Positively Palm Springs

We are just back from three sunny, margarita-and-architecture-filled days in Palm Springs. This small desert city was barely a mirage until the arrival of Liberace, Frank Sinatra (you can rent his house for $1,900 a night), and air-conditioning helped make it a popular resort in the 1950s. But the clear warm desert air (and wealthy patrons) seemed to lend itself to visionary modern architecture. And so its residential side streets were soon dotted with luxurious domestic masterpieces by Richard Neutra, Albert Frey, John Lautner, E. Stewart Williams, and others. This influence—or perhaps it was just the spirit of the 1950s and ’60s—made modernism the predominant house style (I want one) for the city at least until Taco Bell replicas supplanted it in the 1980s.

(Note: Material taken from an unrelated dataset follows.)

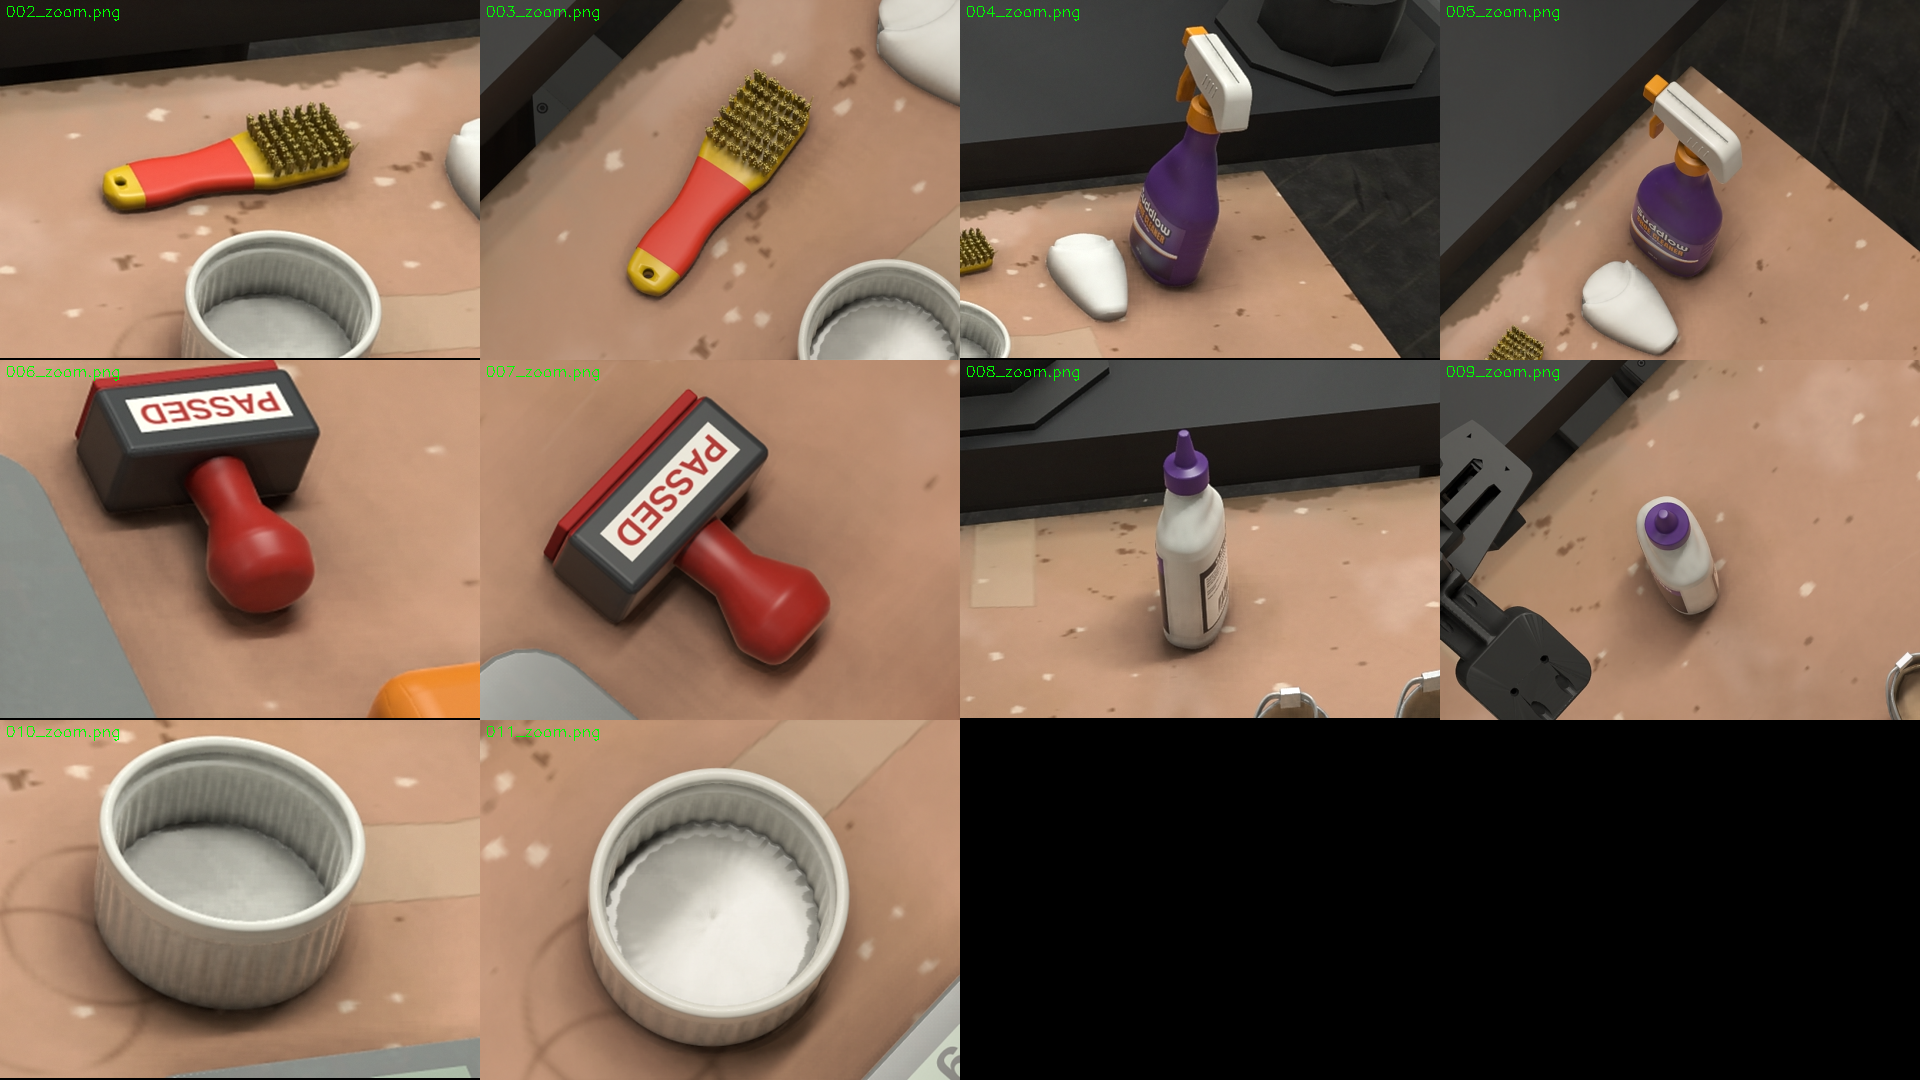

But now midcentury modernism has made a furious comeback, at least as a symbol (or cult?) of the city, and it is celebrated every year at Palm Springs Modernism Week. The fifth annual gathering just ended, and it was a huge success, according to Jacques Caussin, chair of the event, who says that in Palm Springs, “The appetite for anything modern, whether architecture or design, is insatiable.”

In addition to tours of midcentury masterpieces, the week featured a gathering of vintage Airstream trailers (I want one of these too), and the Palm Springs Art Museum opened  Between Earth and Heaven: The Architecture of John Lautner, an exhibition on the California architect’s career that previously wowed critics at the Hammer Museum in Los Angeles. Curated by Frank Escher, the administrator of the Lautner Archives, and Nicholas Ohlsberg, the show is a revelation. Beautifully installed with eye-level drawings on wooden plinths, the exhibit also includes large models meant to allow heads to enter; you peer out to see videotapes of the houses’ actual views.

The exhibit (and its excellent accompanying Rizzoli catalogue) begins with Lautner’s early Wisconsin Log Cabin, and moves on to his internship with Frank Lloyd Wright and earliest experimental houses, persuasively making a case for the architect’s unique brilliance as a residential and commercial designer. The exhibit is on view through May 23.